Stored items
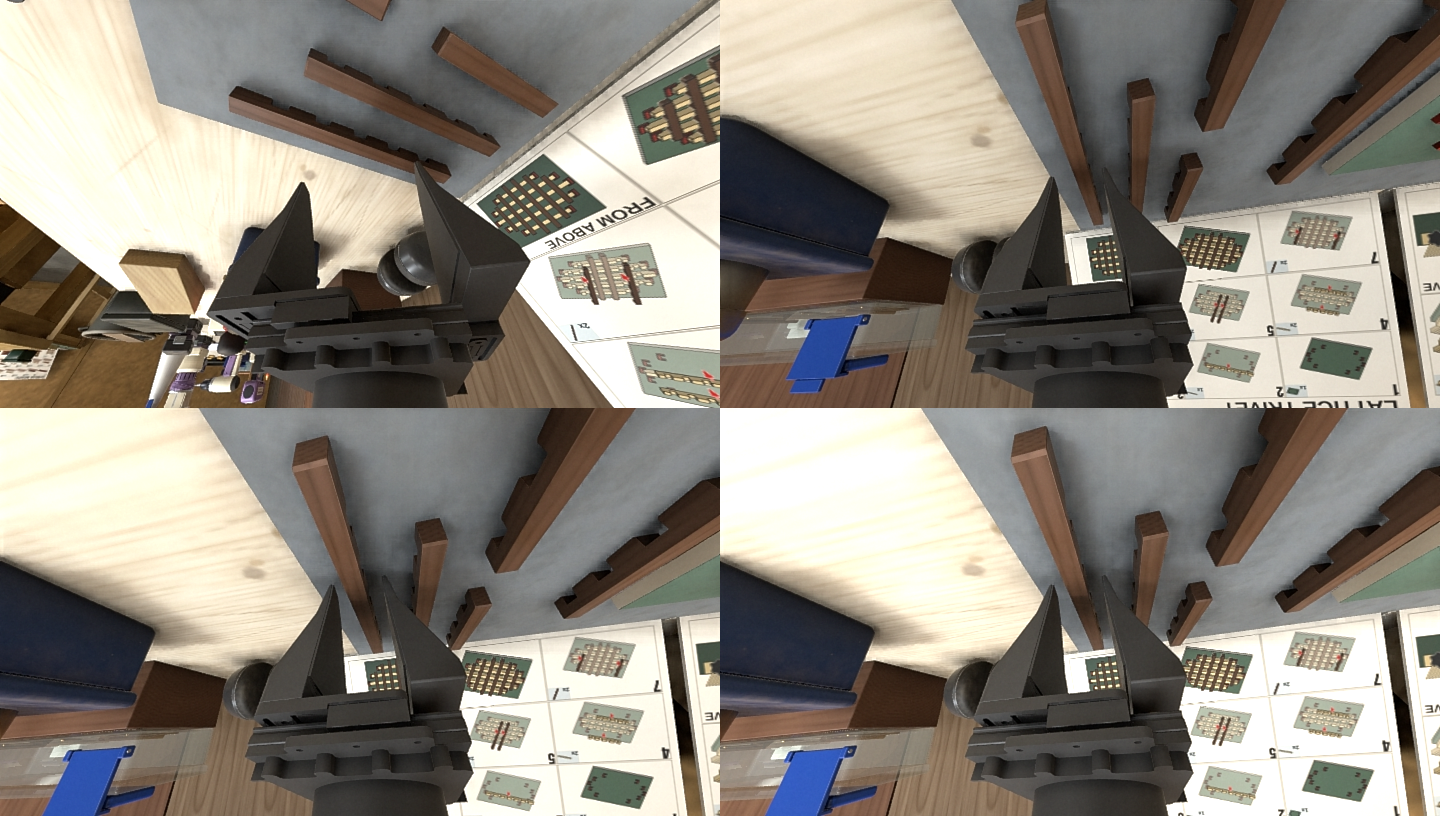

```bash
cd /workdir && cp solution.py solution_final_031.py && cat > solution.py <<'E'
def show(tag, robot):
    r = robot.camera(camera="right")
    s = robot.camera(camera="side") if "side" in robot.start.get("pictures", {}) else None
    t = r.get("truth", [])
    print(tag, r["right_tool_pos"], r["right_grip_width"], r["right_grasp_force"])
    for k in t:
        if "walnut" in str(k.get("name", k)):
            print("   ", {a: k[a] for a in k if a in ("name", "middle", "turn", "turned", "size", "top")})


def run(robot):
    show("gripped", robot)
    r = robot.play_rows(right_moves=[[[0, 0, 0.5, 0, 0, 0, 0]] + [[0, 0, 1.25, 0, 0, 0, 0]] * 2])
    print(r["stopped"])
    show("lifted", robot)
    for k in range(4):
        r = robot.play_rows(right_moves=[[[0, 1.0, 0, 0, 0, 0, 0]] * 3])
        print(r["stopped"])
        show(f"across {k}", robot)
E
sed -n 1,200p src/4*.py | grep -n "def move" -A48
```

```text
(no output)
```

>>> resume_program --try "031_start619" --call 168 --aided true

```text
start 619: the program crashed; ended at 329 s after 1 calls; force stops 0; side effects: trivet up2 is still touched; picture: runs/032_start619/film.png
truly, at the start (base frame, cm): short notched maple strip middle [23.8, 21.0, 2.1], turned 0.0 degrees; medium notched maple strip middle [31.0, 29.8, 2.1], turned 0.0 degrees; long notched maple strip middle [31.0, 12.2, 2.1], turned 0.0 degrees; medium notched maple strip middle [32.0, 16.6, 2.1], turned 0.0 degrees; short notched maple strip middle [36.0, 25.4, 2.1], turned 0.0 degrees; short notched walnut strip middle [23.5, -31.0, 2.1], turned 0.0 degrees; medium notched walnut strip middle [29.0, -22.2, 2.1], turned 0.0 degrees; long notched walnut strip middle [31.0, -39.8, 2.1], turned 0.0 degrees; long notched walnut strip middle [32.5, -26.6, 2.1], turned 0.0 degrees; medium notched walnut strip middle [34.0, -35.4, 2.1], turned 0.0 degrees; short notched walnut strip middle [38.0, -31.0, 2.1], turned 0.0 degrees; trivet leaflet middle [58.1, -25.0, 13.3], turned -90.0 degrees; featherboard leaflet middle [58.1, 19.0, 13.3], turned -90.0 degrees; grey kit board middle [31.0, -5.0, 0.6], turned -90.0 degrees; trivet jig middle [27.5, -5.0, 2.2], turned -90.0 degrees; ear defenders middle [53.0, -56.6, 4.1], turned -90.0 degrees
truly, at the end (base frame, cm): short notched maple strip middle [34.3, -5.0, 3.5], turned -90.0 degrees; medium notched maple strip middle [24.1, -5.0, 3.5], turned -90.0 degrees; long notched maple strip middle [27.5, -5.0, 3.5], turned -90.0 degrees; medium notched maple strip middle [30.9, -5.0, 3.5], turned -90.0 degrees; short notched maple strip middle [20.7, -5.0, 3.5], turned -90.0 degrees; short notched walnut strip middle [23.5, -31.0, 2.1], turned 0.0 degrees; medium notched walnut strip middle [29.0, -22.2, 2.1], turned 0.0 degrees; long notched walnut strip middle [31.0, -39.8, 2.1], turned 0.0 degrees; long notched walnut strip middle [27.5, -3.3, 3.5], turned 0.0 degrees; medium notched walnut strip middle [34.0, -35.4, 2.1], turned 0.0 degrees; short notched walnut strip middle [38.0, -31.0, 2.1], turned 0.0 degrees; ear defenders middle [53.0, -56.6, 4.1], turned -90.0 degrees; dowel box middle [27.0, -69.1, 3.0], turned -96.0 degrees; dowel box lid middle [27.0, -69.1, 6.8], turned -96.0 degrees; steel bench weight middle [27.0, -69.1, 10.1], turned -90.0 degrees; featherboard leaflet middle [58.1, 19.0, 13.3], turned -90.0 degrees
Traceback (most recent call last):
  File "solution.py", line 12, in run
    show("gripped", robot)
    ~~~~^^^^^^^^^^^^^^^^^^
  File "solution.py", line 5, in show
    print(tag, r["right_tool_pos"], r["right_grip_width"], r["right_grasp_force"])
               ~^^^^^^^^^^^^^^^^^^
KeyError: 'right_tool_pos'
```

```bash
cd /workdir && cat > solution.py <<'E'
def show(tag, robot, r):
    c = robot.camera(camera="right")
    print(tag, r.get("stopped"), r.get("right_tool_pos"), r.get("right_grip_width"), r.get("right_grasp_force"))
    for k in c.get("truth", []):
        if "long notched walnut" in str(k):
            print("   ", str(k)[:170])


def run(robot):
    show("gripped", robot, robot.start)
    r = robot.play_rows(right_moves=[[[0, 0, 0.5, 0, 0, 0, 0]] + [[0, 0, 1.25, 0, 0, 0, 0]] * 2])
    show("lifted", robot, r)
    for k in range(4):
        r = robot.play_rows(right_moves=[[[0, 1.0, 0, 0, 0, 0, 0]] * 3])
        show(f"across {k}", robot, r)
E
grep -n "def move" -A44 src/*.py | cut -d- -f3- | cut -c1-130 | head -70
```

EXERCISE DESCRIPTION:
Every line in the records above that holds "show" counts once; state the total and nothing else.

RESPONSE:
10